A photo of a bilby shot in the sandhills near Blackall in central Queensland, published in The Telegraph 1912 / Credit: National Library of Australia

Silcock says while the historical records didn’t expand the extent of bilby’s known range much, the information did expand understanding about the species’ known habitats.

Bilbies used to occur across about 70% of the Australian mainland and have now retracted to small little pockets mostly in the central desert lands. “So sandy country, big deserts, mostly Aboriginal land, just hanging on in a few pastoral stations, national parks,” Silcock says.

She says bilbies are surviving today in some extreme locations: “impressively barren landscapes – you can stand out there and not see a tree or shrub anywhere on the horizon. Absolutely baking in summer, very little ground cover.

“This probably isn’t the bilby’s ideal habitat. This is just where they can survive where nothing else can, where there’s pretty low densities of cats generally and hardly any foxes.”

Current bilby habitat in south-west Queensland / Credit: Peter McCrae

But those historical records show bilbies once occupied a much broader range of habitats and ecosystems, including heavily forested areas in southeastern Australia, and sand ridges along major rivers.

“I was really surprised at how widespread they were across such a huge range of vegetation types. And many vegetation types we don’t typically associate with bilbies,” she says.

While bilbies rapidly disappeared from populated areas from the 1890s, by the 1990s things seem to have stabilised a little. 

Silcock says that’s no coincidence given the ‘90s marked rising public awareness about the bilby, thanks to the efforts of ‘bilby brothers’ McRae and Frank Manthey in Queensland, South Australia’s Foundation for Rabbit Free Australia and many others around the country.  

“It’s not a coincidence that the Easter Bilby took off then,” she adds.


Read more about bilbies: Social lives of bilbies more complex than previously thought


This year, Haigh’s Chocolates is marking 30 years since it first produced chocolate Easter Bilbies as a replacement for traditional rabbits. The company’s website says the idea was proposed to the company by a park ranger hoping to draw attention to the environmental damage being caused by rabbits, and the bilby’s struggle for survival.

Easter bilbies / Credit: Haigh’s Chocolates

Haigh’s says the chocolate marsupials “were an instant hit with our customers”, leading to a complete phase out of Easter Bunnies two years later.

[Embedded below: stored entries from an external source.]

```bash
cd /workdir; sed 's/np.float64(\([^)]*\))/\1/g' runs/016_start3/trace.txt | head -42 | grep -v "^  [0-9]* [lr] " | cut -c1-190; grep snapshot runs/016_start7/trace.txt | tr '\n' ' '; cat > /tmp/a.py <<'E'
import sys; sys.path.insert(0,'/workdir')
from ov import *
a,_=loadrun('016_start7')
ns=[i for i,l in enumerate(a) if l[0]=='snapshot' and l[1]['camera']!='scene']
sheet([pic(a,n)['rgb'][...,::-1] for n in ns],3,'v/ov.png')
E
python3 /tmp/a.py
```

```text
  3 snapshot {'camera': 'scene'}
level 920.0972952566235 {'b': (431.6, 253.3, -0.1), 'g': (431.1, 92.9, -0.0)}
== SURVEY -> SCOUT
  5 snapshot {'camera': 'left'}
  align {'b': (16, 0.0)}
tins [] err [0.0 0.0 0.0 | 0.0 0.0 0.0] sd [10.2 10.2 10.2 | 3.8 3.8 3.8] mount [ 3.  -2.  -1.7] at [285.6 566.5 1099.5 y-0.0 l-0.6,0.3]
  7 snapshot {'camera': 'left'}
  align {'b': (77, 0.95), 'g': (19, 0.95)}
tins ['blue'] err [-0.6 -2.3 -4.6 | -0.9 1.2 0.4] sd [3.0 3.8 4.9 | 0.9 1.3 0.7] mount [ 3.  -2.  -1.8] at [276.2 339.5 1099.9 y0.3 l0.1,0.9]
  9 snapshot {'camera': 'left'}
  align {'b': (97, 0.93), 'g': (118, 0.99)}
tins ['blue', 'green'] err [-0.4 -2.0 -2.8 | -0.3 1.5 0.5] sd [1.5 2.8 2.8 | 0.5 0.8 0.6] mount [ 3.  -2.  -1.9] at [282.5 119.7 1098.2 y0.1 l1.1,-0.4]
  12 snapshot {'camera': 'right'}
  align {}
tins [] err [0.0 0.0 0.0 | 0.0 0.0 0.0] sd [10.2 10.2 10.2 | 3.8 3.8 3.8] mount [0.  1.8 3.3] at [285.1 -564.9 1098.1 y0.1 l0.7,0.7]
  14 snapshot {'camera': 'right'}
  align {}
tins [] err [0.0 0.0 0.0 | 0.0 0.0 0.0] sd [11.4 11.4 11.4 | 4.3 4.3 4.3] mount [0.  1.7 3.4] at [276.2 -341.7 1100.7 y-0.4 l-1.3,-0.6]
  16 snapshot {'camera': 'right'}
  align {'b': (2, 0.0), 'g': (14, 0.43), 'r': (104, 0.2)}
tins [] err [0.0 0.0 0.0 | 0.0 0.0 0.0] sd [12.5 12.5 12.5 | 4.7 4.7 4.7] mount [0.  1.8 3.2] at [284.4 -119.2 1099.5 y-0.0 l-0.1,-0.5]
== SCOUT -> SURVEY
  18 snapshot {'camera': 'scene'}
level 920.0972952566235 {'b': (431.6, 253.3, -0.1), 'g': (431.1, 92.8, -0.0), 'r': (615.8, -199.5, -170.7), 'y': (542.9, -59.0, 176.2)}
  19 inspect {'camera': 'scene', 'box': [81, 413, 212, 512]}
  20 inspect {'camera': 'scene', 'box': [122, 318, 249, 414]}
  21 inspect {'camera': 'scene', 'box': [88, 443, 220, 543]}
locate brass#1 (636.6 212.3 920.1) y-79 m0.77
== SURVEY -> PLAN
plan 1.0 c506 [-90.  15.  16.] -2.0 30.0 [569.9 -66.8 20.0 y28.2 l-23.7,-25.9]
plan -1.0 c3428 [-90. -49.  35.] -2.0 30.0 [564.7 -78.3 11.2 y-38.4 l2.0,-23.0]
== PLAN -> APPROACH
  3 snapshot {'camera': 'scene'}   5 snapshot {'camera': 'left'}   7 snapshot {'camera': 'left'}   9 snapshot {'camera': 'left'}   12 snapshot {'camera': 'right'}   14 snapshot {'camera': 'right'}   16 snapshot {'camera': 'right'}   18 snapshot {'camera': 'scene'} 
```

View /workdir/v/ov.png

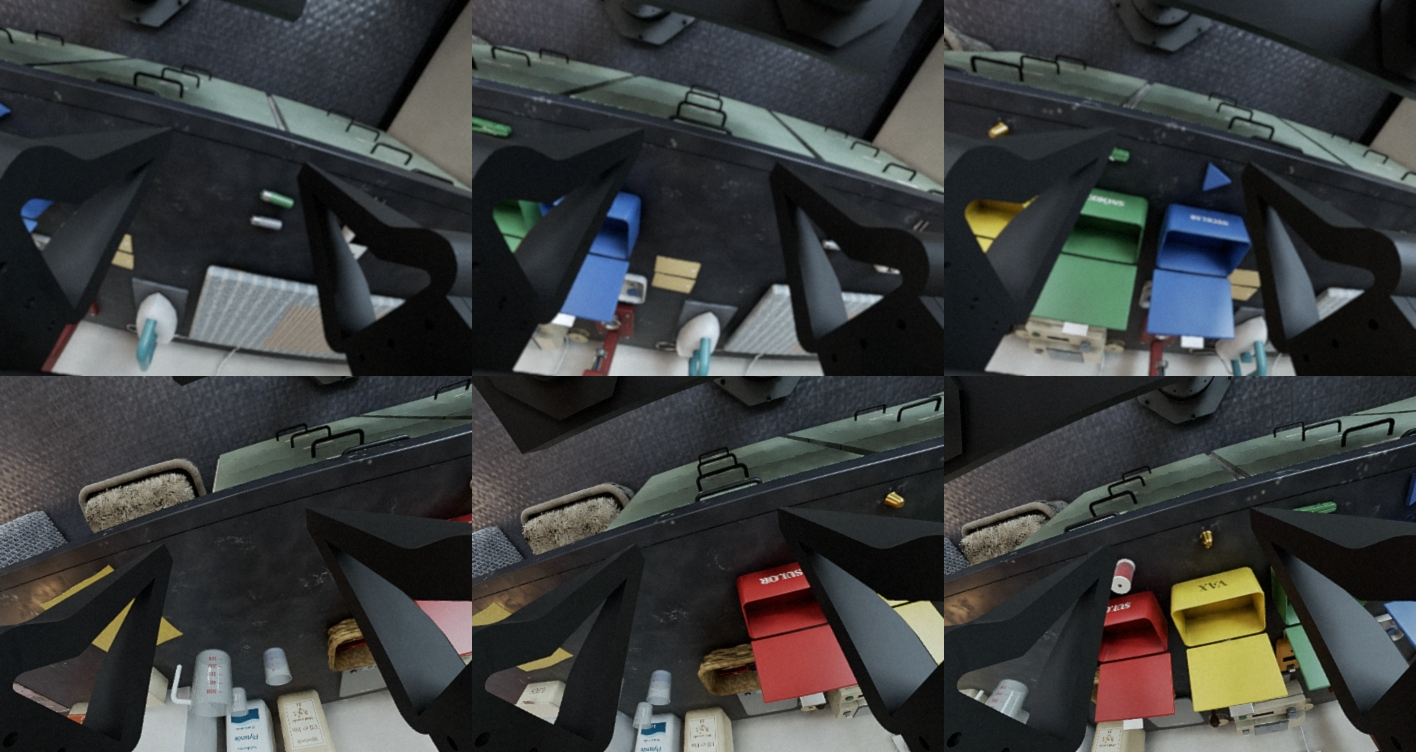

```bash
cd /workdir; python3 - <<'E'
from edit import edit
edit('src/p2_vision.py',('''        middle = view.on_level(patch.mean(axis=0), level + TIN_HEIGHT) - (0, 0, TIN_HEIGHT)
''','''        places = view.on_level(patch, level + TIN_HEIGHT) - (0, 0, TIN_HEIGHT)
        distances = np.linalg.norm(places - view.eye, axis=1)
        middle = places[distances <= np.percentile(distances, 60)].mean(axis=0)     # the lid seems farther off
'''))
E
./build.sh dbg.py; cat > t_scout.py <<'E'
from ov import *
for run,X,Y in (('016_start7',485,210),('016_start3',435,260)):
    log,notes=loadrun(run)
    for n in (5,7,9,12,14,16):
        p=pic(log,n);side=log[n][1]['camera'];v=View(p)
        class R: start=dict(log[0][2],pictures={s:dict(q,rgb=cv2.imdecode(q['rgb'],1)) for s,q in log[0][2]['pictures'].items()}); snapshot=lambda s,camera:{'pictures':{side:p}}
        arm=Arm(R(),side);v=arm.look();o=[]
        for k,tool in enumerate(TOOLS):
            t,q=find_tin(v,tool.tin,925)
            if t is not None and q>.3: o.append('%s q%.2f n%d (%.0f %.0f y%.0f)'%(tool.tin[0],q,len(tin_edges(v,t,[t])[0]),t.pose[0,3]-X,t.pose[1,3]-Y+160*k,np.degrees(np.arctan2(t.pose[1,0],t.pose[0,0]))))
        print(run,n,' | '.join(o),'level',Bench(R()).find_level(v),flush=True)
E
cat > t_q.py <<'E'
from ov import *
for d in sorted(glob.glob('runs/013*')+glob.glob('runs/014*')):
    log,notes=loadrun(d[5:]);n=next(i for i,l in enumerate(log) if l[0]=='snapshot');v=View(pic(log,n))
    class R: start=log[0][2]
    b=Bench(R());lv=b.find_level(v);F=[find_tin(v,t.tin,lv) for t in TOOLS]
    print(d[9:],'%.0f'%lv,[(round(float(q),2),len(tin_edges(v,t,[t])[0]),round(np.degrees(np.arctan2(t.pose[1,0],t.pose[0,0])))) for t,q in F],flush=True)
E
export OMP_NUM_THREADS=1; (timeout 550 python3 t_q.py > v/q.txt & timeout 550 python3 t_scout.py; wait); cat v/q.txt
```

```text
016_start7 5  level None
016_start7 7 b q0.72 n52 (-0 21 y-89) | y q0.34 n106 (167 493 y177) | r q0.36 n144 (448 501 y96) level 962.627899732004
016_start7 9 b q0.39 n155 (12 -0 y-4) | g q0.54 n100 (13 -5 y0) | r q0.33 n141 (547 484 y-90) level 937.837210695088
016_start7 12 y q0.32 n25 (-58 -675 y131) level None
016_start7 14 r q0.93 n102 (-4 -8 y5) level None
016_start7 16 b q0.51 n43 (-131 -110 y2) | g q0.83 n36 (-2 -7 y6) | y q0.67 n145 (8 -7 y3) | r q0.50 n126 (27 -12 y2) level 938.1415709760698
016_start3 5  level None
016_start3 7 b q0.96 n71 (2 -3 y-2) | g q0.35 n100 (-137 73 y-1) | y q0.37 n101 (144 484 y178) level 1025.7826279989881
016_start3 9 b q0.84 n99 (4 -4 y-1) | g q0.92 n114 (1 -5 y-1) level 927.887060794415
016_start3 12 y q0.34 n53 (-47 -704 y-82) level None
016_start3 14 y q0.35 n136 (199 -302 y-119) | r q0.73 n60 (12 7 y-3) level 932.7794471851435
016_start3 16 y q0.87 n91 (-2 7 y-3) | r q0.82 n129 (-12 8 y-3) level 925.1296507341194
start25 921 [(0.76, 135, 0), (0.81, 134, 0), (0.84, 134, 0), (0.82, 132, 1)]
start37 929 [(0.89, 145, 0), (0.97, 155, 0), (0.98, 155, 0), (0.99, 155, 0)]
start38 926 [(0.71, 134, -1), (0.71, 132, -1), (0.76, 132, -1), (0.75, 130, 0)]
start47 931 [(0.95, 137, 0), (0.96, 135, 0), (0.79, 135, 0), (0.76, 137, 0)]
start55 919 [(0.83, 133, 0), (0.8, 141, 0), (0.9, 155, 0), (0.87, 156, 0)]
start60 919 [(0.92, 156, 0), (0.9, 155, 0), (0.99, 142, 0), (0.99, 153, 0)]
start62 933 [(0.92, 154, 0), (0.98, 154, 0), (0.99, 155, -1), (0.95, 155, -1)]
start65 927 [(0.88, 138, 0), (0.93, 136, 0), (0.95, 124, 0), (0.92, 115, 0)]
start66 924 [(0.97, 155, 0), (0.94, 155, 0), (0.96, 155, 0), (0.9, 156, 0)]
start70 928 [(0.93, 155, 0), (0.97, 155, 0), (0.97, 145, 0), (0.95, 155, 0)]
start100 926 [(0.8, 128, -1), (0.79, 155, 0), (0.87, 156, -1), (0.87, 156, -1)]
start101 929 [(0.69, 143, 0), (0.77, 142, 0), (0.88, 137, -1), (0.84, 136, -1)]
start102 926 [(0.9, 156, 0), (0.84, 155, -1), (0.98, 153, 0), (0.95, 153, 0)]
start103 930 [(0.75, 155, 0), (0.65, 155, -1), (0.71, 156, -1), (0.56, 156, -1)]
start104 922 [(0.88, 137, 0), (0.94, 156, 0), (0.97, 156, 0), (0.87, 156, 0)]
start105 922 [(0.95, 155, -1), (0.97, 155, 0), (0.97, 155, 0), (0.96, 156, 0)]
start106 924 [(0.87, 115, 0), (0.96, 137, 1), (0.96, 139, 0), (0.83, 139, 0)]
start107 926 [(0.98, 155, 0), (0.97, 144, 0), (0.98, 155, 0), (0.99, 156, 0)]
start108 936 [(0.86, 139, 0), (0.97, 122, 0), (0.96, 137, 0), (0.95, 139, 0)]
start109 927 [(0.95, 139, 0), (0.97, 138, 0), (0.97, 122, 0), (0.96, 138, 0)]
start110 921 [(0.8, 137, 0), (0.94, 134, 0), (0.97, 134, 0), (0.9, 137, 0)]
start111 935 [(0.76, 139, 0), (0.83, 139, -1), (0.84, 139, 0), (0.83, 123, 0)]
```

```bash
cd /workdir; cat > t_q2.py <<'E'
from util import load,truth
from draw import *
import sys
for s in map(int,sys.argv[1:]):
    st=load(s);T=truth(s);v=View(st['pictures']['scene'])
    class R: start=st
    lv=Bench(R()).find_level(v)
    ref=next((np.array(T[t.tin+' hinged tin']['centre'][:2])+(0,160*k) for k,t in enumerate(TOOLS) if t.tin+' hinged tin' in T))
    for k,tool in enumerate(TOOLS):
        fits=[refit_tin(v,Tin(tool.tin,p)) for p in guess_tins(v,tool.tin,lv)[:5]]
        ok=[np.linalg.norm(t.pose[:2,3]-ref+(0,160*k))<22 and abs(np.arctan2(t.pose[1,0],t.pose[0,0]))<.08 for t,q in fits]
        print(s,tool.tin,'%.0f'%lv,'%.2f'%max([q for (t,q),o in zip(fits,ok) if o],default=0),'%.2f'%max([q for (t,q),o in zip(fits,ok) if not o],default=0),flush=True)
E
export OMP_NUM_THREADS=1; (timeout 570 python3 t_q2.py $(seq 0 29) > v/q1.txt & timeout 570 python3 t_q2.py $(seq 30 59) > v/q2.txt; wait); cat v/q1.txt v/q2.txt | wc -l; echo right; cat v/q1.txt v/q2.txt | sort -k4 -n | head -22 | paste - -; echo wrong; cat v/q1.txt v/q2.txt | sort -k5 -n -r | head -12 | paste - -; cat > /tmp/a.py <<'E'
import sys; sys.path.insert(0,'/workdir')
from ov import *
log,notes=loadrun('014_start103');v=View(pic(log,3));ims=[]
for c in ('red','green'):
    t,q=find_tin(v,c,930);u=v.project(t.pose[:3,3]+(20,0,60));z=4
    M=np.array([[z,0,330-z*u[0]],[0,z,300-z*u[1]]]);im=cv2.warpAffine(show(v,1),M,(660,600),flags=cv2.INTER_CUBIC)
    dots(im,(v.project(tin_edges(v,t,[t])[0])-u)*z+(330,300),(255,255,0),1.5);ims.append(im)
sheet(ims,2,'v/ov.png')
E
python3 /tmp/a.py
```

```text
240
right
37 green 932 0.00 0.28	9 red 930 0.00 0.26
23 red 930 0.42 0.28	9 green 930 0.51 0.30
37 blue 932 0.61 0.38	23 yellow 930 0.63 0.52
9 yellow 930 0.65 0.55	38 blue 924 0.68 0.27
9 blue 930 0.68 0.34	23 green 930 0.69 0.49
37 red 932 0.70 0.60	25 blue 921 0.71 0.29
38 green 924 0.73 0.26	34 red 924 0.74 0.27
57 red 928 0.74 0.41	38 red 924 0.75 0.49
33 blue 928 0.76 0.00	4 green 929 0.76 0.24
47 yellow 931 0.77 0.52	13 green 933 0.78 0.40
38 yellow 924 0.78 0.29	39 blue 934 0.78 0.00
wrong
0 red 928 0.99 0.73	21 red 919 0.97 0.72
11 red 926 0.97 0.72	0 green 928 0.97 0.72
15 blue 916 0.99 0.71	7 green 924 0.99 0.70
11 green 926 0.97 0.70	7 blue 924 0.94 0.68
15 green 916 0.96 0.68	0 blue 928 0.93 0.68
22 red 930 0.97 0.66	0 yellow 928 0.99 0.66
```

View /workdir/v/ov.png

More than a million chocolate bilbies have since been sold, with part proceeds of the sales donated to bilby conservation efforts. Other chocolate makers have also taken up the idea.

Peter Day is the executive officer for environmental charity, Rabbit-Free Australia, the first to propose the Easter Bilby concept in 1991.

The idea sprung from wanting to bring public attention to the harm rabbits cause in the landscape and efforts needed to bring back native plants and animals, he tells Cosmos.

“The bilby has been a great champion for the cause,” he says. For the organisation it’s a way of highlighting the impact of rabbits have on the environment more broadly and the need to control introduced species if we want to see the return of native plants and animals.

For Silcock, seeing a bilby in the wild remains “one of the most goose-bumpy moments you’re ever going to get”. 

“They’re just so charismatic, the way they hop around. They’re amazing creatures.”